この条例では、一定規模以上の事業者に温室効果ガスの排出を抑制するための計画を毎年度提出することを義務付け、その結果を公表することとしています。平成24年度は「温室効果ガス排出削減計画」など3つの計画制度合計で約400の事業者(延べ数)から提出がありました(結果については現在集計中)。
また、計画の提出義務がある事業者のうち20事業者の事業所に対し立入調査を行い、温室効果ガス排出抑制に向けた取組状況の確認を行いました。

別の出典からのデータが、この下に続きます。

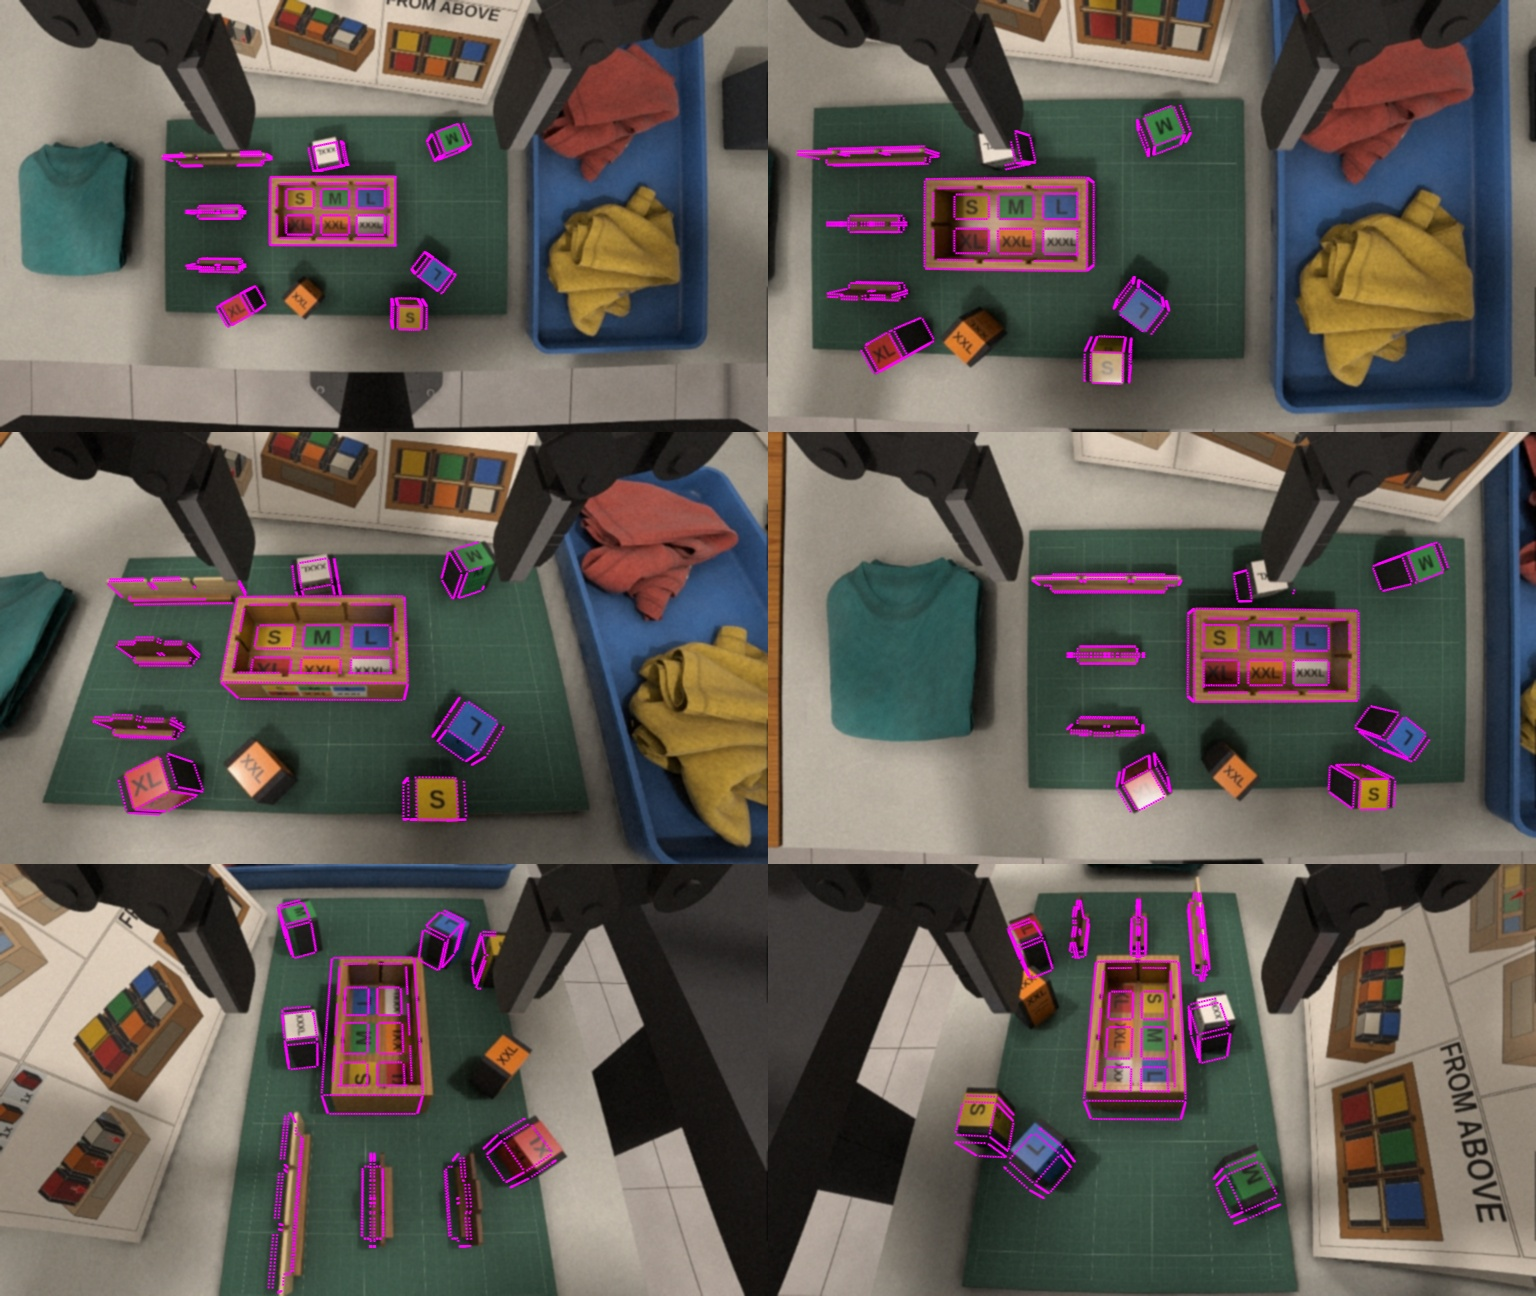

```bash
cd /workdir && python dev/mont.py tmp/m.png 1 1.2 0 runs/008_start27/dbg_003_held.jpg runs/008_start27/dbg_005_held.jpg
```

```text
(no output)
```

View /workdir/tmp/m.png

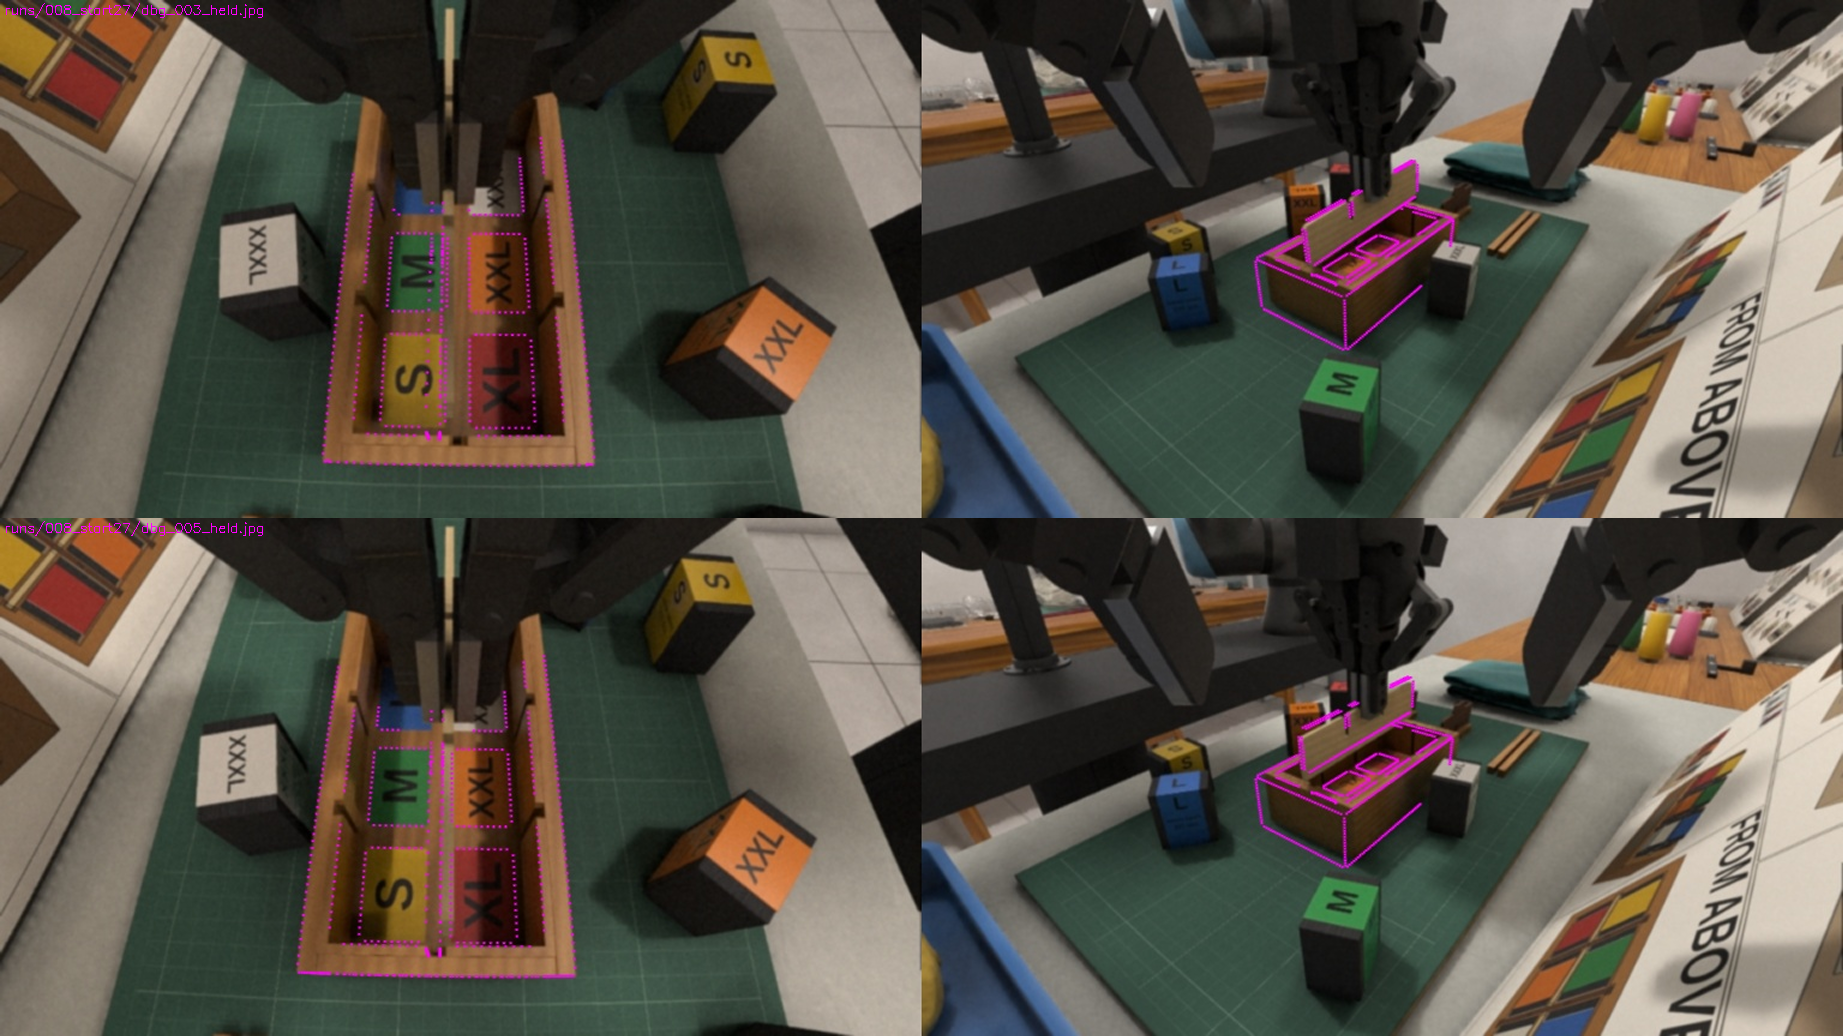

温室効果ガスの排出抑制は、東日本大震災の影響などにより、今後厳しい状況が続くと予想されますが、計画書の提出・公表制度などを通じ、条例の目的を達成できるよう取組を進めていきます。
群馬県地球温暖化防止条例に基づき、平成23年度以降の県内及び県庁内における温暖対策を計画的かつ総合的に推進するため、平成23年3月に「群馬県地球温暖化対策実行計画」を策定しました。
平成32年度(2020年度)における温室効果ガスの排出量を、平成19年度(2007年度)比で28%削減を目指します(うち森林吸収源対策により6%)。
本計画には、産業、業務、家庭、運輸などの各部門ごとの施策の方向性を記載していますが、次の7項目を重点施策として集中的に推進します。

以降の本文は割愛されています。